Abaya’s theory is that what’s about to begin is not emergency food aid but early election spending – pro-Gloria, not pro-poor. Chances are that both he and Neal Cruz are right.
Today, however, let’s go to another, related place of the big picture – Akbayan partylist representative Risa Hontiveros-Baraquel’s House Bill 1257 extending the Comprehensive Agrarian Reform Program (CARP), approved in principle by the House of Representatives on the third week of April.
We are now on the crucial final month before CARP ends in June 2008, with HB 1257 under discussion in the House in the attempt to reconcile and consolidate an extension to finally complete the distribution of those 1.2 million hectares of agricultural land in the next five years.
There are several things to thresh out, but prime among them is a crucial sticking point related to the all the rest –whether or not to allow the use of distributed farmlands as loan collateral.
Baraquel, Akbayan and their NGO consortium stand is that they should not. Both experience and two years of consultation with farmers’ groups, academe, lending institutions and the agriculture bureaucracy have led them to conclude that farmlands as collateral is the best way for farmers to lose both the land and their livelihood.
They believe that the reason an estimated 25% of agrarian reform beneficiaries surveyed by DAR have lost the lands titled to them after a long, hard and historic slog is that borrowing money on their lands has been “a coping mechanism” that lost them everything.
What did the farmers have to cope with? Besides patches of bad weather, hardly any credit for ever more expensive seeds, fertilizers, pesticides and other farm expenses was made available by government, says Ernie Lim of Agrarian Reform Now, an NGO in the Akbayan consortium. What credit was given to new farmer landowners was way too small and difficult to access, he adds. Nor was there ever any training program or formal “capacity building” on handling credit for farmers who had never seen the kind of capital that borrowing on their land suddenly made possible. It’s no exaggeration to say: taking their newly acquired lands from some farmers was as easy as taking candy from a baby.
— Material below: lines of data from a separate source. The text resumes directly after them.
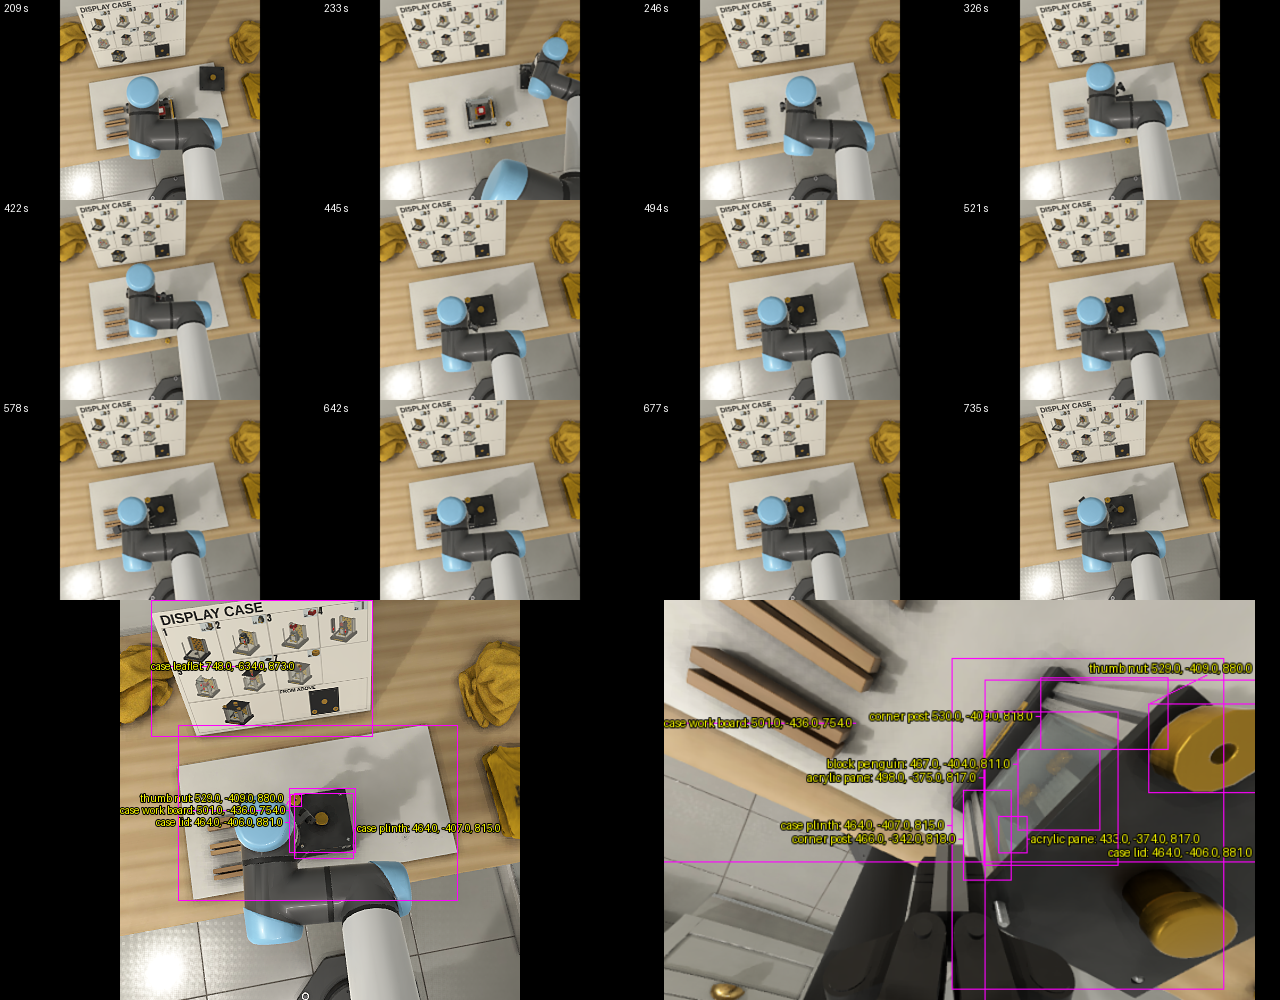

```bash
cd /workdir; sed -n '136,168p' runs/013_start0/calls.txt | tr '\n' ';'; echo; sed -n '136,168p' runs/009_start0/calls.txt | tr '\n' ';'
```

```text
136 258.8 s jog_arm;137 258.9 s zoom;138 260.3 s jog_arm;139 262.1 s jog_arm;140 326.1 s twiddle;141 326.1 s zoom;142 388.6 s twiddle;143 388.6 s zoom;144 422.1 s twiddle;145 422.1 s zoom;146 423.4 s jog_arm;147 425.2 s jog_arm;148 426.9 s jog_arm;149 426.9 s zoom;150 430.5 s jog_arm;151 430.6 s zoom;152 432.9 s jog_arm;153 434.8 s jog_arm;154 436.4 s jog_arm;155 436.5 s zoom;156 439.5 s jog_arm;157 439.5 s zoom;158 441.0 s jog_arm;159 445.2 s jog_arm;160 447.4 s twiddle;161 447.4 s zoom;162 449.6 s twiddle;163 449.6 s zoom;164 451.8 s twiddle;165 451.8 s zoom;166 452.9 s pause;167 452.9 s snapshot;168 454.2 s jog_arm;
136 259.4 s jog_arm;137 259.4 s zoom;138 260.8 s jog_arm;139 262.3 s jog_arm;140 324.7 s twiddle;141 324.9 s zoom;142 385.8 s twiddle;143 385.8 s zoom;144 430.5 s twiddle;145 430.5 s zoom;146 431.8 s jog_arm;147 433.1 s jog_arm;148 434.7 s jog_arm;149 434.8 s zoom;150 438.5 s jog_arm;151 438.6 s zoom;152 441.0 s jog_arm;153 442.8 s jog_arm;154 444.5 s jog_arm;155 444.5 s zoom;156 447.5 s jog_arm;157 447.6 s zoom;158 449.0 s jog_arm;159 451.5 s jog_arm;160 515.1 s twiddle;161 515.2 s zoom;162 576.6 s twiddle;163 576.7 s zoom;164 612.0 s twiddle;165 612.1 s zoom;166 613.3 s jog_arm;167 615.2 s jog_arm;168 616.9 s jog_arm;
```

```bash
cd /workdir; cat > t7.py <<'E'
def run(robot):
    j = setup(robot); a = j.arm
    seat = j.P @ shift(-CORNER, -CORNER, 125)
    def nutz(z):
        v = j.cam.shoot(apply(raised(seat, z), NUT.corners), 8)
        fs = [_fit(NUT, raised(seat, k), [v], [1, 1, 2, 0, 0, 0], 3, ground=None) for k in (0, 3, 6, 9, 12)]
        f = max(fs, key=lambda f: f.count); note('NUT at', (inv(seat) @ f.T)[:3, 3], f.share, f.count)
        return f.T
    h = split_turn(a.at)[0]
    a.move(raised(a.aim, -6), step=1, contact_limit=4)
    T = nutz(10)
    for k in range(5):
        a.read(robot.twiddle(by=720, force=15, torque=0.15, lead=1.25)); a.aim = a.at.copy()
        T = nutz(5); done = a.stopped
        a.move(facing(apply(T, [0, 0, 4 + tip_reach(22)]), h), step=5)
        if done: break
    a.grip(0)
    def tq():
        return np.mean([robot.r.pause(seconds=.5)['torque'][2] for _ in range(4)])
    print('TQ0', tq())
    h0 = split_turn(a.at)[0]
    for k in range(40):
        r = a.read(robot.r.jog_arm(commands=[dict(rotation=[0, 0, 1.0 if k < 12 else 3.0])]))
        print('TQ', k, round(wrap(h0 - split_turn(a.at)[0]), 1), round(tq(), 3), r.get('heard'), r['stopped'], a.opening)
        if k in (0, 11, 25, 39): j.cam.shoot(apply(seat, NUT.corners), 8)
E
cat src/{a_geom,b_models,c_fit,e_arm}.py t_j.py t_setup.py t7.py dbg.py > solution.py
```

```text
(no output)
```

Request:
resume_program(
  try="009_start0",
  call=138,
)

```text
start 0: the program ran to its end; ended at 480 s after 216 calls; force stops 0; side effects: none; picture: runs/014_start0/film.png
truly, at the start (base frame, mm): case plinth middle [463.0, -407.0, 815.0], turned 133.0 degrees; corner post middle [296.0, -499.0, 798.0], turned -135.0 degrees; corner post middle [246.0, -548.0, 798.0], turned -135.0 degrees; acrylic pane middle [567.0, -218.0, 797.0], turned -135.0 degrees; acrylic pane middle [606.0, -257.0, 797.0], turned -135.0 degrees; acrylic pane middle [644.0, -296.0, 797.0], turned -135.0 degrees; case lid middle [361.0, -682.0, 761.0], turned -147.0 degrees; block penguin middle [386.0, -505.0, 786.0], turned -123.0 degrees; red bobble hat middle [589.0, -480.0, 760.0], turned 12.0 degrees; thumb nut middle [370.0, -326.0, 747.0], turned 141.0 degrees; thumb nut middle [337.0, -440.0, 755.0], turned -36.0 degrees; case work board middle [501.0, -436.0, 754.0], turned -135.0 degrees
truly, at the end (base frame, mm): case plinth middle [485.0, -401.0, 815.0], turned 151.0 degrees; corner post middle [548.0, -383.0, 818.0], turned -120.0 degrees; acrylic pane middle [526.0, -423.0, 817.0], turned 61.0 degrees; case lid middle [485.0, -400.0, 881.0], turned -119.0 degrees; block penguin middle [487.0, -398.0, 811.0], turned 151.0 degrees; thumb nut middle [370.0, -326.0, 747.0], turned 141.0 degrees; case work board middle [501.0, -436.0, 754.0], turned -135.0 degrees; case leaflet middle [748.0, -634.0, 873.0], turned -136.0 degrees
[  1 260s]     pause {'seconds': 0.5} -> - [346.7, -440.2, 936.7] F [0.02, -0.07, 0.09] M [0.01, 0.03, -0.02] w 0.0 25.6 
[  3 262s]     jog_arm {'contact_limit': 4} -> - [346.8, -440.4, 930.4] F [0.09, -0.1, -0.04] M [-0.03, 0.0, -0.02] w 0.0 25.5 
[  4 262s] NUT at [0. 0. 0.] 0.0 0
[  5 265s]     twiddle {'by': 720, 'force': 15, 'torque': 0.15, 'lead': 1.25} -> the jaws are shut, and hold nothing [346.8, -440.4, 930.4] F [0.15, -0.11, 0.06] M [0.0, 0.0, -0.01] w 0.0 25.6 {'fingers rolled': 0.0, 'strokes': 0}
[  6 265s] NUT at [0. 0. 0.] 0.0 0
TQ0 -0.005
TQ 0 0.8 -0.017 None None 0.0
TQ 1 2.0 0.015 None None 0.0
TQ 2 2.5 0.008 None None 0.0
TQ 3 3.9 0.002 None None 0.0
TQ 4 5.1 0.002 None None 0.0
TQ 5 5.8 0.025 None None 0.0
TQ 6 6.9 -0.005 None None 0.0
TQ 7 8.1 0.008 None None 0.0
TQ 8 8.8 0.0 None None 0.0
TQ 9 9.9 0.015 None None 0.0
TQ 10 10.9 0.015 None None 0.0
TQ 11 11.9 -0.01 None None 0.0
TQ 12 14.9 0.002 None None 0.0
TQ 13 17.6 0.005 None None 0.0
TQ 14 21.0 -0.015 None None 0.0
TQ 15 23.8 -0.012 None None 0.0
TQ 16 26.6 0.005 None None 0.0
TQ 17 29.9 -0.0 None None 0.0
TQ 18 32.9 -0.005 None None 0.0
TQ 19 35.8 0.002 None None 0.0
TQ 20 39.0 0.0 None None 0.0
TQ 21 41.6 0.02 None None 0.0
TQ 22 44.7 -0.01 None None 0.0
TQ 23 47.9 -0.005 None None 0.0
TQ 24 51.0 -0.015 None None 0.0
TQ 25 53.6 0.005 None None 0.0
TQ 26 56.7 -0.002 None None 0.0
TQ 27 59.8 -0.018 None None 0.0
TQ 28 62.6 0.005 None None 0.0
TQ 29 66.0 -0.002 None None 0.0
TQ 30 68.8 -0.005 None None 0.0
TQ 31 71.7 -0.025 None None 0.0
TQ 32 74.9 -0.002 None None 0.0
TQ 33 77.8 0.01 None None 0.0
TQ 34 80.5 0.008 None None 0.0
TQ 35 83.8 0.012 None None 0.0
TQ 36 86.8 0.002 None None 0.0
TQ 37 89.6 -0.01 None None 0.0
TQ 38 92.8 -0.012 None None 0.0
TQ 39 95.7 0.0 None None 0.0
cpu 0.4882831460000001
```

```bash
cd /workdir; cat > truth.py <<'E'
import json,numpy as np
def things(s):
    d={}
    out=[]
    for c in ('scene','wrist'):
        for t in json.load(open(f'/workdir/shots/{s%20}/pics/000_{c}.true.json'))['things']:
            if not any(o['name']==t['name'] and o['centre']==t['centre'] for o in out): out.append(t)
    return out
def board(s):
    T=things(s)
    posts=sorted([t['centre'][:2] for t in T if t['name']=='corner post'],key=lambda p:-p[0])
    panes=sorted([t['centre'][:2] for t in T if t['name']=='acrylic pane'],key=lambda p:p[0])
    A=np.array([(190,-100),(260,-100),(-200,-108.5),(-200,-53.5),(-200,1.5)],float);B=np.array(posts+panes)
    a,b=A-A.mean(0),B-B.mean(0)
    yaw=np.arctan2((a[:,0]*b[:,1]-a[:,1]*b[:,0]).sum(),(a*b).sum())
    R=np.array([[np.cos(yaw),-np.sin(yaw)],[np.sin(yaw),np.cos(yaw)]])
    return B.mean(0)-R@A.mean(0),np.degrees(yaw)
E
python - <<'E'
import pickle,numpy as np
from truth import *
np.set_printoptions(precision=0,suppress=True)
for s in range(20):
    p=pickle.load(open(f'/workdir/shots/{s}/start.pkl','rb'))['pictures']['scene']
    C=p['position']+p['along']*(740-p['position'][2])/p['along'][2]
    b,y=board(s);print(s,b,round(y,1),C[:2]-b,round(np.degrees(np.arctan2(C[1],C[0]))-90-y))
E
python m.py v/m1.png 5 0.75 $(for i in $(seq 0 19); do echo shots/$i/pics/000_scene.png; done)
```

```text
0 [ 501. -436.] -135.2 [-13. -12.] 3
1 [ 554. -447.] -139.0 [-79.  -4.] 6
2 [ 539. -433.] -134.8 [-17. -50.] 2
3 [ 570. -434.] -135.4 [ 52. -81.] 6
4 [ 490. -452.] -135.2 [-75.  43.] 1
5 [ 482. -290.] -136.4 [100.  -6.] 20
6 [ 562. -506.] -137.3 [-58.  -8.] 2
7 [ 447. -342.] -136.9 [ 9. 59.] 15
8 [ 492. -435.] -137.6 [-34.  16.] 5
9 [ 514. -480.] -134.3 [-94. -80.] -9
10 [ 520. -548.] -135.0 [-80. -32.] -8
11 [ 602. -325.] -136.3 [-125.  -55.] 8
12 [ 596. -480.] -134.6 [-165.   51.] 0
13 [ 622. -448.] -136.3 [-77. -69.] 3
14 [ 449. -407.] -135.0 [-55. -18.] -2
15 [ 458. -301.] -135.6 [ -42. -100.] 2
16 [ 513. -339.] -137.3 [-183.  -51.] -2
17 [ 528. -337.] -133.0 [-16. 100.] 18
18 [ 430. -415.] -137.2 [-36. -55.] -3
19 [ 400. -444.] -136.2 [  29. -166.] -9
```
This is what makes Mrs. Arroyo’s statement two days after HB 1257’s approval in Congress truly worrisome: "If we want CARP to be successful, we must include a provision that allows farmers to use their agricultural lands for credit, otherwise, they will always be like informal sources, they will never become agri-businessmen."
A charitable interpretation of that would be a naïve presidential premise that owning land makes farmers automatically capable of doing business with loan sharks, agribusiness, mining concerns and the real estate interests that surround them and their land. That simply flies in the face of experience.
Most of us followed the saga of the Sumilao farmers. Here’s another, less known illustration of the hard ball that agrarian reform beneficiaries have been subjected to, not only by atavistic capitalists but a whole atavistic system, since CARP first became law.
With those 1.3 million hectares more awaiting distribution – in the specter of mass poverty and impending long-term food crisis for a whole nation – wouldn’t you say a new definition of terms, with the whole nation watching and participating, has become a matter of collective survival?